Friedman argued that it wasn’t much; later especially neo-Keynesians like to fatten their multipliers considerably more despite the fact that, all these years later, while still not a zero correlation the world economy tends to come out much closer to it than especially fiscal agents might wish (which was Milton’s central warning).
Another good example is playing out right now right before our American (and European) eyes. The federal government, as you know, is kicking off massive payments in helicoptered bunches; three so far, with two fully completed. The question on everyone’s mind, especially in the inflation debate, is whether the correlation between such transitory payments (as are undoubtedly understood in consumer expectations) and consumption (both goods and services) while not huge could be further from zero than otherwise understood.
In one sense, what other choice do millions of consumers have since as workers near ten million of them no longer have jobs therefore nothing other than Uncle Sam’s transitory payments to depend upon; they’ll surely have to spend every penny, or so it might seem. Yet, we have to recognize that though so many tens of millions are depending on the government now for so much, at the margins, this monumental multitude still might not act in the same way they would have had the income been drawn from steady work.
The data is pretty compelling if not actually conclusive, particularly for Helicopter #2 ($600):
The red line (Real Personal Income excluding Transfer Receipts) is a well-documented proxy for mostly labor but also regular financial income (including proprietors’ receipts). In other words, permanent components rather than transitory. As you can see above, spending has followed far more closely the red line rather than the orange – which is overall income from any and all sources, the key difference since last year the “transitory” payments from the government.
In January 2021, there obviously had been a positive effect on spending (see: retail sales) due to the second of the helicopter drops – but, nearer zero correlation, maybe not as much of one (see: services) as might have been hoped/expected from fiscal social engineers.
Or markets, many of which appear to have been picturing therefore pricing an almost-too-easy road out of this mess underwritten by such government-funded largesse, much of that optimism pinned on the next one ($1400) in particular.
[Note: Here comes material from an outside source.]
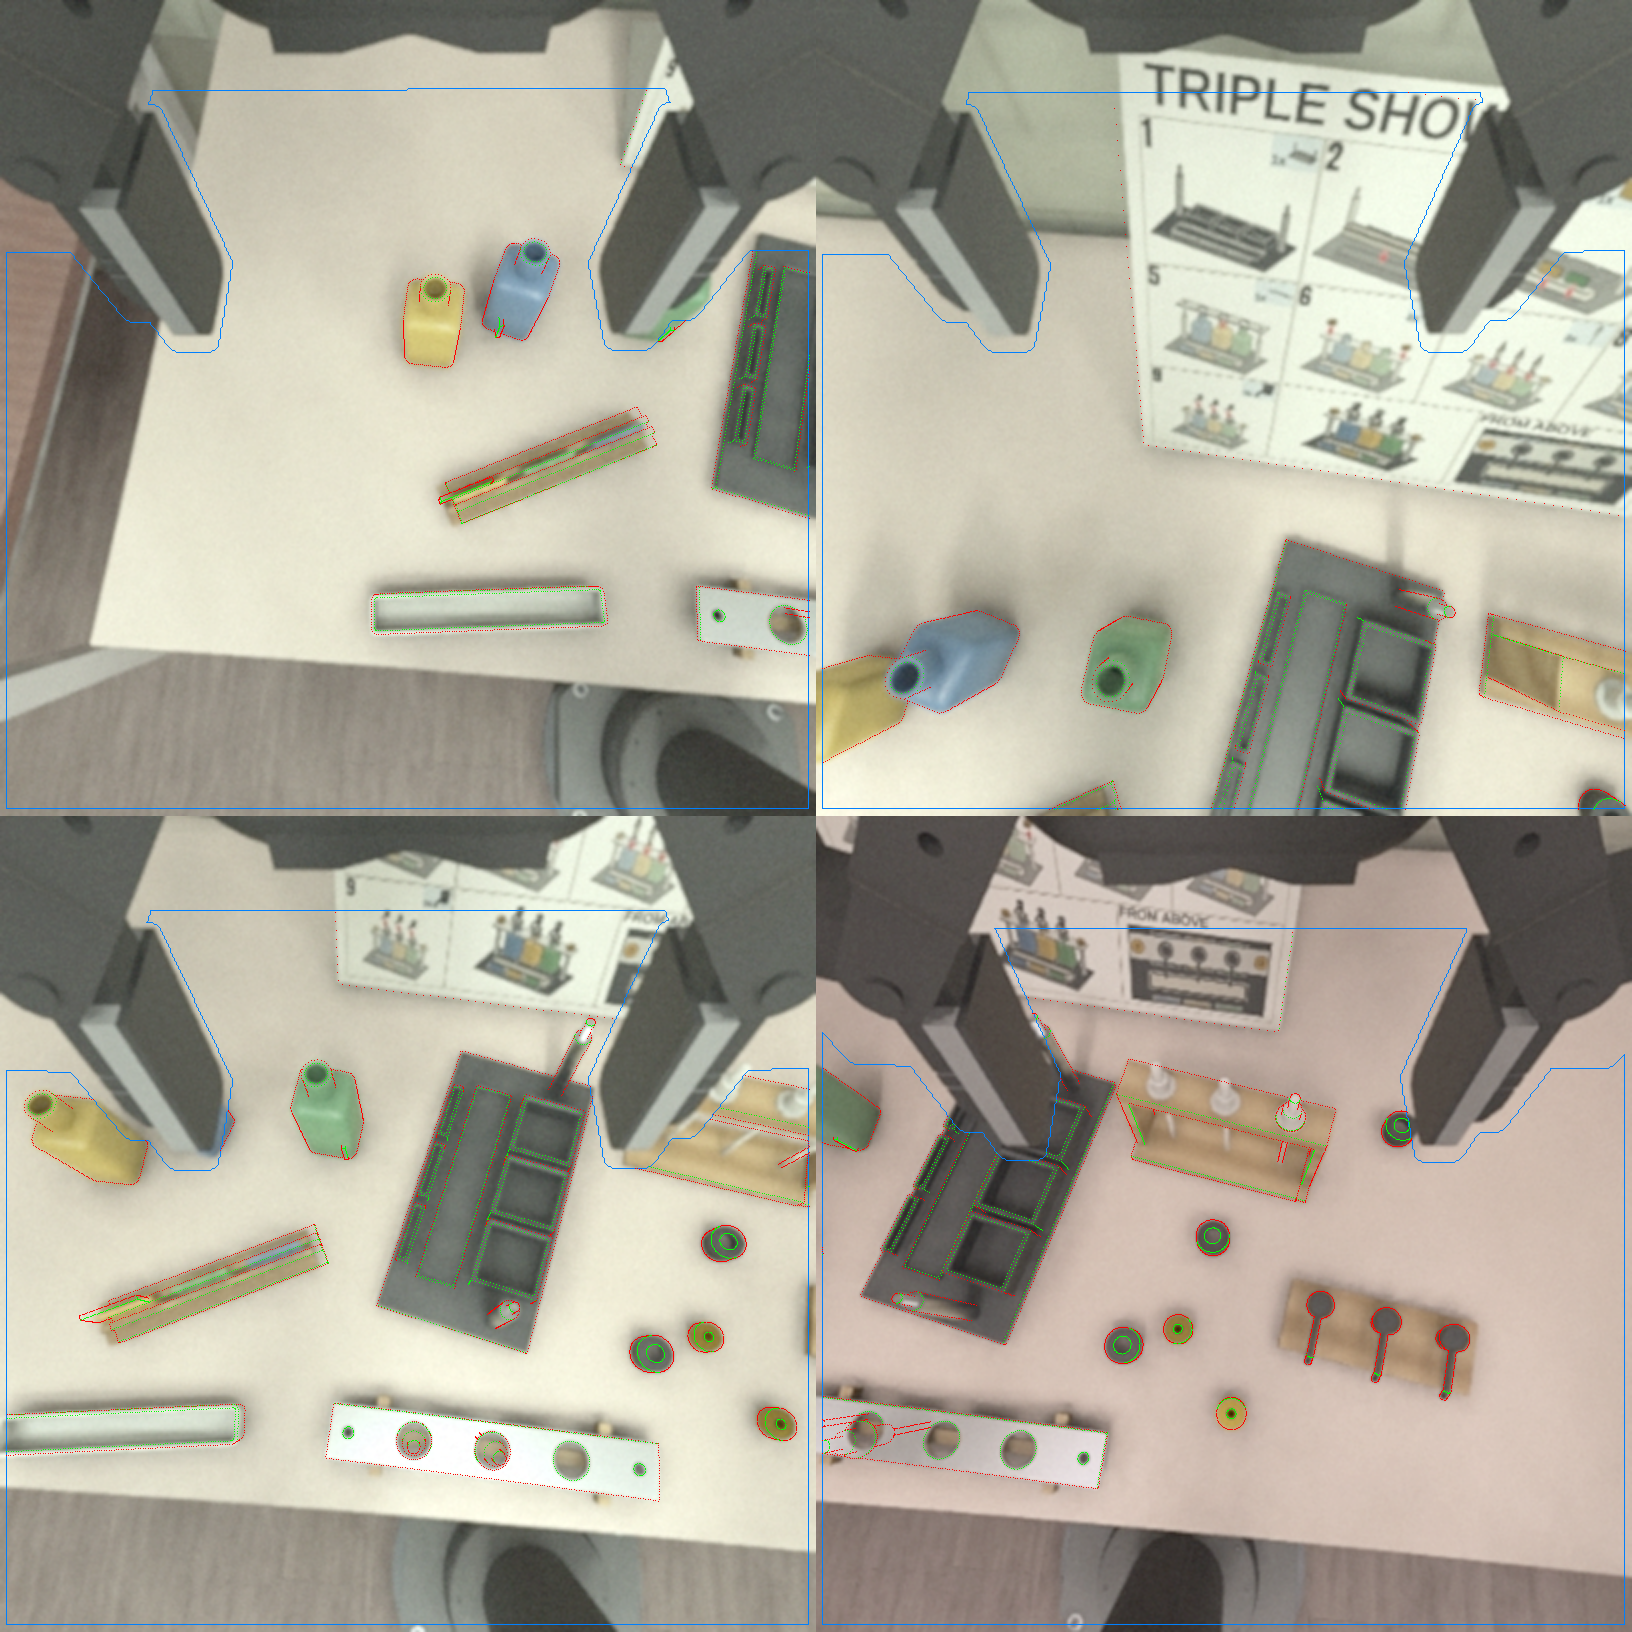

If Friedman’s hypothesis instead stands with more data and helicopter payments further in hand, then expectations for further consumption contributions from the same moving forward would, at least should, be downgraded accordingly; a reason, a good and historic one, for possibly pausing all the inflation hysteria and reflation certitude that had been running rampant unchecked almost everywhere (mainstream media most of all).
Further inflation data (lack of inflation) merely confirms these more grounded suspicions; as the CPI had already shown up to the month of February 2021, the PCE Deflator estimates which accompany the personal income and spending data again display just how little inflationary pressures are evident in the real economy right now (and, to reiterate, it does not matter that M2 was up 27% year-over-year in February, adding more to historic gains lasting for an entire year). Starting next month’s inflation base effects notwithstanding.
This is, and remains, a highly sick economy (not from COVID any longer) that cannot be fixed by “transitory” contributions – even if well-intended. This is not an argument against aid and stipends; on the contrary, the nature of the sickness, and the degree of the malady as well as its type, practically demand as much or more.
The overall issue, then, is entirely “stimulus” and what to expect from it. Quite simply, not much. Never much. As the data above shows, once again, until the labor market is fixed (and it remains more than an entire Great “Recession” worse off at the one-year mark) all else is just transitory conversation as well as small consumption.